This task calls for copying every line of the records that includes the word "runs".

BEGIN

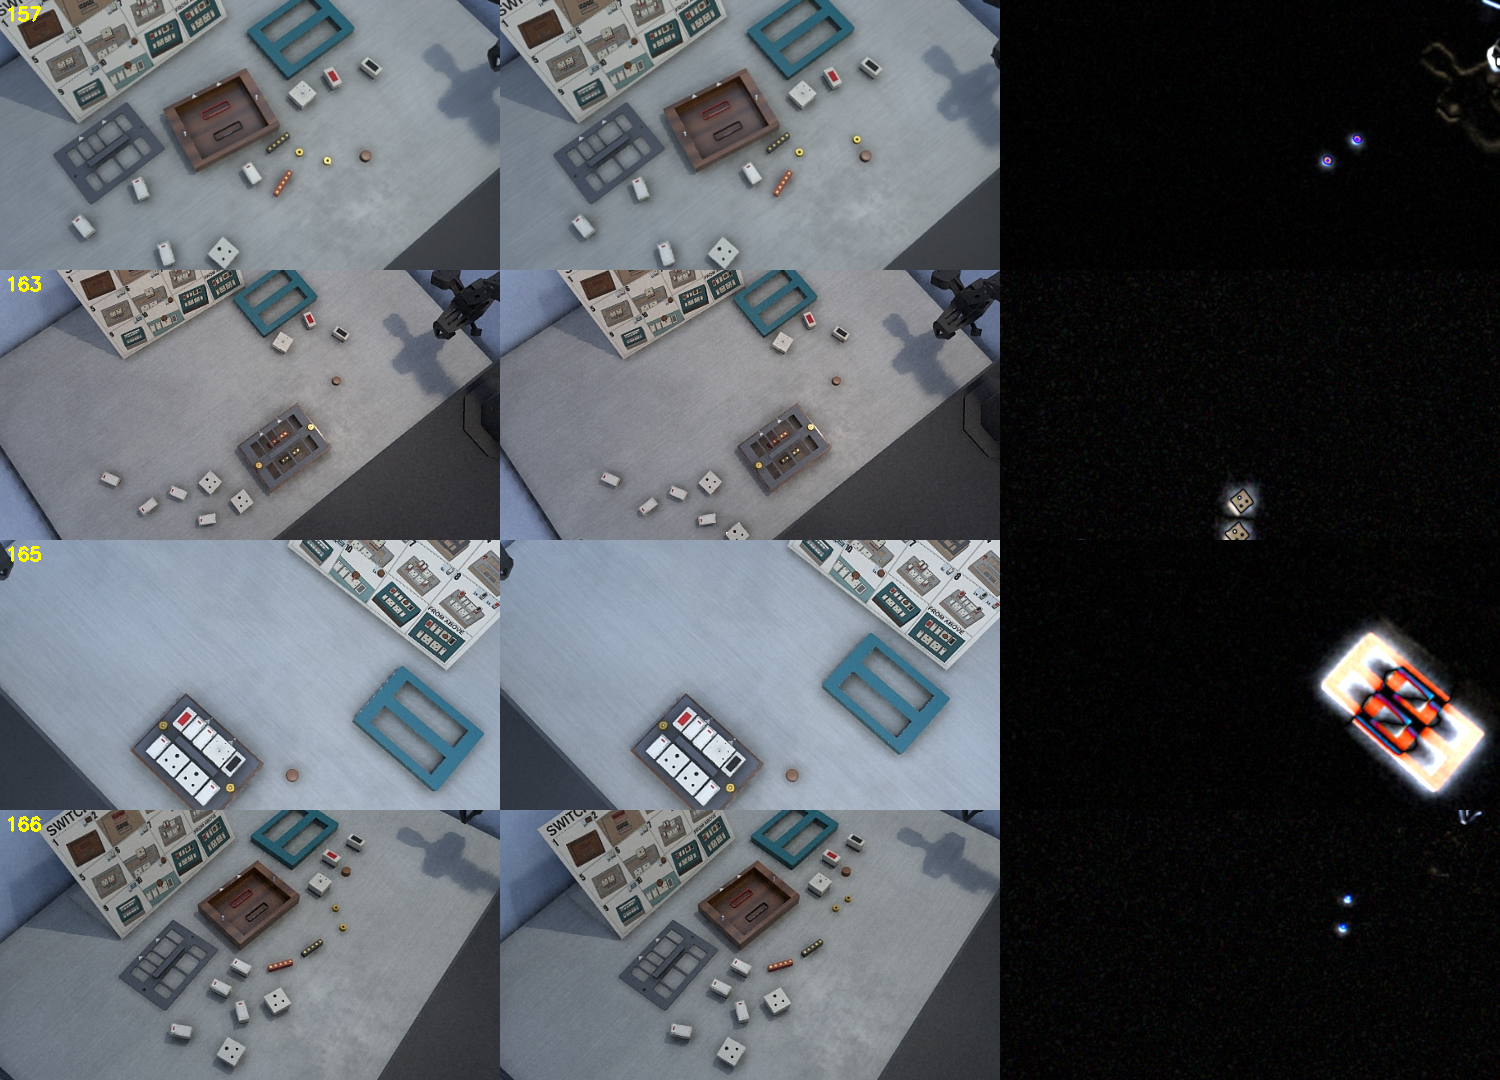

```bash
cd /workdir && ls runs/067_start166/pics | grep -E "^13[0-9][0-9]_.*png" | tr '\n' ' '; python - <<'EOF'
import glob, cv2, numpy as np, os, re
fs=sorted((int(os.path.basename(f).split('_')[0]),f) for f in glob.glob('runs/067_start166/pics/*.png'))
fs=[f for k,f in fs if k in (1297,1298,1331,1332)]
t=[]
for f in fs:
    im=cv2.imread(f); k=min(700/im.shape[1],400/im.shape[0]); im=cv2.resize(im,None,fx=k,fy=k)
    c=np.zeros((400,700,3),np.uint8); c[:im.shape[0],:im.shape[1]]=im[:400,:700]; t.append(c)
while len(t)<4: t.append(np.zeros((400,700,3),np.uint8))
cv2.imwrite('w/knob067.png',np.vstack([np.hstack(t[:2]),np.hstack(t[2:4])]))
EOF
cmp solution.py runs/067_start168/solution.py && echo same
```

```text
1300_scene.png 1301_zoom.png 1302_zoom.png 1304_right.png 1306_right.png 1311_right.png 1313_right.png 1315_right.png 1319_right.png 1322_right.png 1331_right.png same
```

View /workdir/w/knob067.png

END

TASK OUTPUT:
cd /workdir && ls runs/067_start166/pics | grep -E "^13[0-9][0-9]_.*png" | tr '\n' ' '; python - <<'EOF'
fs=sorted((int(os.path.basename(f).split('_')[0]),f) for f in glob.glob('runs/067_start166/pics/*.png'))
cmp solution.py runs/067_start168/solution.py && echo same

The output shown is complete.